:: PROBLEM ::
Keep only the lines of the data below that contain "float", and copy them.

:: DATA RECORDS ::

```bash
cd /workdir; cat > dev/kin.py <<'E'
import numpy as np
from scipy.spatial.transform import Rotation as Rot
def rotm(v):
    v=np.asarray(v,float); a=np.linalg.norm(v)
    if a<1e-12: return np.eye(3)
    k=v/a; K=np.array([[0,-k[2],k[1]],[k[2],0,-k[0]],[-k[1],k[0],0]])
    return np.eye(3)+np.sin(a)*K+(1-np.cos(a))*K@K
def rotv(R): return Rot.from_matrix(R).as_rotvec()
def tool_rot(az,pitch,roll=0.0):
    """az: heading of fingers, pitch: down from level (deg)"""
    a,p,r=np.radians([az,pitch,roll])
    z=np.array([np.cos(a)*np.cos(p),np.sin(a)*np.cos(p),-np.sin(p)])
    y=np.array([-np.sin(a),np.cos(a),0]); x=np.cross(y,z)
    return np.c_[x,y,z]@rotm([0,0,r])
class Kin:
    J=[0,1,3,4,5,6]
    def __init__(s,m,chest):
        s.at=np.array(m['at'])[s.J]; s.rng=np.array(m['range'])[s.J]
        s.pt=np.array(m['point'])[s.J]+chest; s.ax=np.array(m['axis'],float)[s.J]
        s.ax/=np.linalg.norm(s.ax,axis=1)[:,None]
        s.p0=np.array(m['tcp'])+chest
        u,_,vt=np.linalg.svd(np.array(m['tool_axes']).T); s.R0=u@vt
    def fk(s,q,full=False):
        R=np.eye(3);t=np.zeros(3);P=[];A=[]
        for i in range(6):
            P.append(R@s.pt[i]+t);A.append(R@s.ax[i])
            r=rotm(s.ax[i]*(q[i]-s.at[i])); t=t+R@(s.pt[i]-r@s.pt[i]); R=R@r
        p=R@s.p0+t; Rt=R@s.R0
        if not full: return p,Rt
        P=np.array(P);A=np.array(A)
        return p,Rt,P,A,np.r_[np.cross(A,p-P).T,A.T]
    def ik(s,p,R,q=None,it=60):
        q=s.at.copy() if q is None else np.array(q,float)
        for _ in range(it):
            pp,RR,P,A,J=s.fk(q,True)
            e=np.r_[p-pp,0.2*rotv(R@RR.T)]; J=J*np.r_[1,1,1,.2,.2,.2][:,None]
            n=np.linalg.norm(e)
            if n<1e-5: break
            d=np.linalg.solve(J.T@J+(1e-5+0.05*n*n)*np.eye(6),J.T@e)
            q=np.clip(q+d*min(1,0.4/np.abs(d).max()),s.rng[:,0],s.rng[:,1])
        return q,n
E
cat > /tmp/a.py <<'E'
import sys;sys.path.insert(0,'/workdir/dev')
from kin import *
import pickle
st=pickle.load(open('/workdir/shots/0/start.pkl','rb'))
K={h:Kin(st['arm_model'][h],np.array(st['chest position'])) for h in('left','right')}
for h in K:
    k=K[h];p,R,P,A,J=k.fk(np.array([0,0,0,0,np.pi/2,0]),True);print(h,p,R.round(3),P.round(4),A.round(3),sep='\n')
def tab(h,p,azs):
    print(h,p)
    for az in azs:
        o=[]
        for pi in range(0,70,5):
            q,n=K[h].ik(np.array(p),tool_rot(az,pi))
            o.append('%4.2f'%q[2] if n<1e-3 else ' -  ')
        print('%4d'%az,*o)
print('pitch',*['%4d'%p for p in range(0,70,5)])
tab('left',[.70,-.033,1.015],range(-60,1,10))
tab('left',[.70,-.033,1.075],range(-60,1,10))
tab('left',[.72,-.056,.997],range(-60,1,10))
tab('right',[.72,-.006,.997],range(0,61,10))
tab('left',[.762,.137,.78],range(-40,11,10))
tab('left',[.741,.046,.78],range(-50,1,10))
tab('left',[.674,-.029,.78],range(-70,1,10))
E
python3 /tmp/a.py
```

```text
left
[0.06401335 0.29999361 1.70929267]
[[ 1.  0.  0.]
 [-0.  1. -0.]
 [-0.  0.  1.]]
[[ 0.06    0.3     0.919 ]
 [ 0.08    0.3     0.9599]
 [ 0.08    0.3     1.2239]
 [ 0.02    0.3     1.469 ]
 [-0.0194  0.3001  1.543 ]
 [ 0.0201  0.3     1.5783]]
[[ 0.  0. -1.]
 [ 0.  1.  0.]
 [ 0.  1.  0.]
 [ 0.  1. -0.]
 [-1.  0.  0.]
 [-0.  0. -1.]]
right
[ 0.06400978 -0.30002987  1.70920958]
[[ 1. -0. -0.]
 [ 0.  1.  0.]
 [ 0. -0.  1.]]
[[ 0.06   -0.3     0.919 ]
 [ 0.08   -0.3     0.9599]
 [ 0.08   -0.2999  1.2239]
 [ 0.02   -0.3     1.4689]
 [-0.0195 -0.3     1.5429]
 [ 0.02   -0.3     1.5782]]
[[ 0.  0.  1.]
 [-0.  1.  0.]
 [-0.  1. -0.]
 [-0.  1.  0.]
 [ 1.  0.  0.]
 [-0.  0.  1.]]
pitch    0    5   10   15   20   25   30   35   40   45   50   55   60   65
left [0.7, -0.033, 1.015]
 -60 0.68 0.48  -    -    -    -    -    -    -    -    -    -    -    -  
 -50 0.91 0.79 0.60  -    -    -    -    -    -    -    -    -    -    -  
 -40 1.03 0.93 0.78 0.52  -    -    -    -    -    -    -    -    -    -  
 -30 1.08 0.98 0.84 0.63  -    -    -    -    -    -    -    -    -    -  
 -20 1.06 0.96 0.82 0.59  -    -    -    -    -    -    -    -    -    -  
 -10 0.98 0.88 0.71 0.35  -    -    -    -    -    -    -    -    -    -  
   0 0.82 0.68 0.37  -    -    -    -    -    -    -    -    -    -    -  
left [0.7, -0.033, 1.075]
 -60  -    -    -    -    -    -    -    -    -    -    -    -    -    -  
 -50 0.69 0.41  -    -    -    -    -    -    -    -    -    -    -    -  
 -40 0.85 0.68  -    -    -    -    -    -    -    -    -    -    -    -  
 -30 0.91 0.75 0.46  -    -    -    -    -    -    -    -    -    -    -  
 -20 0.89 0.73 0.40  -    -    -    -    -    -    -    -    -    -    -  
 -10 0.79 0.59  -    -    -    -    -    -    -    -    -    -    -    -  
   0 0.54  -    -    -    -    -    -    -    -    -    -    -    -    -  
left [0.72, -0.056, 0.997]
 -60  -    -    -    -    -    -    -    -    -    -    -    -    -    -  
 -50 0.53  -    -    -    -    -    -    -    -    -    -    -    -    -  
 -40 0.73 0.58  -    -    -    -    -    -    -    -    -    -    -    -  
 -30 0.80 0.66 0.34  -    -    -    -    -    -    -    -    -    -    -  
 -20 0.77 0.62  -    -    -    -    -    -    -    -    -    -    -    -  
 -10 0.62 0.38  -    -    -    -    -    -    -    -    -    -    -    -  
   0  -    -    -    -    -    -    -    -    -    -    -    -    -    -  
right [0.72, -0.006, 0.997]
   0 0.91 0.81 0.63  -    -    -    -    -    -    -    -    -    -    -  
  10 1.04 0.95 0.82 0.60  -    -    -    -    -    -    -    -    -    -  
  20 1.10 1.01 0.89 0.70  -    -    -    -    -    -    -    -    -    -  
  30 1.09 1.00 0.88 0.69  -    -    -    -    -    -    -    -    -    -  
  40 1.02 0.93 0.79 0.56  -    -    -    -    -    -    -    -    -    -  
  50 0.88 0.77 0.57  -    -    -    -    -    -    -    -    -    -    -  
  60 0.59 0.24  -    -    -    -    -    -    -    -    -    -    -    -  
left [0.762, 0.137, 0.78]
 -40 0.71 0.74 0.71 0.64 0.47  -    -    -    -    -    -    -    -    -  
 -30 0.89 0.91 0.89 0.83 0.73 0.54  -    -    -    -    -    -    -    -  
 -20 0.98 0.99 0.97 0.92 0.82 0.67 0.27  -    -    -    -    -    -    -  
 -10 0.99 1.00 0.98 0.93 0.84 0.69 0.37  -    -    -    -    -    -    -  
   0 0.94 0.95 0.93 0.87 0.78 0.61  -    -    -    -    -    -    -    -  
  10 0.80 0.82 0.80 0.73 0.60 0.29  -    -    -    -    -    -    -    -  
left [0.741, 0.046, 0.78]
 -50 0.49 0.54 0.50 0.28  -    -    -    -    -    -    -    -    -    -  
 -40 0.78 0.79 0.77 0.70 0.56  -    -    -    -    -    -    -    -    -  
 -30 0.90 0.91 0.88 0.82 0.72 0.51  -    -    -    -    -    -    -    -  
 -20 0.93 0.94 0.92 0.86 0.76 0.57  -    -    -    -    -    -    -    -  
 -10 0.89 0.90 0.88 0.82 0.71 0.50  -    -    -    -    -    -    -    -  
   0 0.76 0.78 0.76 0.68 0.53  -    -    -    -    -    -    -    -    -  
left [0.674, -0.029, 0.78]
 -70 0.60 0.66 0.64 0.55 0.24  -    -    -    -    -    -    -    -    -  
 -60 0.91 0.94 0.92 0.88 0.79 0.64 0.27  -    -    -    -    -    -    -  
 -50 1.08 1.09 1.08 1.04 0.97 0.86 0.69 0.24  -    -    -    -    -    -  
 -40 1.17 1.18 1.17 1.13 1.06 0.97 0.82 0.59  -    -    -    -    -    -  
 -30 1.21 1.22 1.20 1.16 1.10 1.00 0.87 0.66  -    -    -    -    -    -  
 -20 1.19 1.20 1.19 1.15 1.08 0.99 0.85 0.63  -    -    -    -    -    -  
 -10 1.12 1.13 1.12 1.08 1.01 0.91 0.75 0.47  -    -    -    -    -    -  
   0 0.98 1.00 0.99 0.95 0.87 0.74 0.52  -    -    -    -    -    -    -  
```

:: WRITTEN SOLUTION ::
    v=np.asarray(v,float); a=np.linalg.norm(v)
        s.pt=np.array(m['point'])[s.J]+chest; s.ax=np.array(m['axis'],float)[s.J]
        q=s.at.copy() if q is None else np.array(q,float)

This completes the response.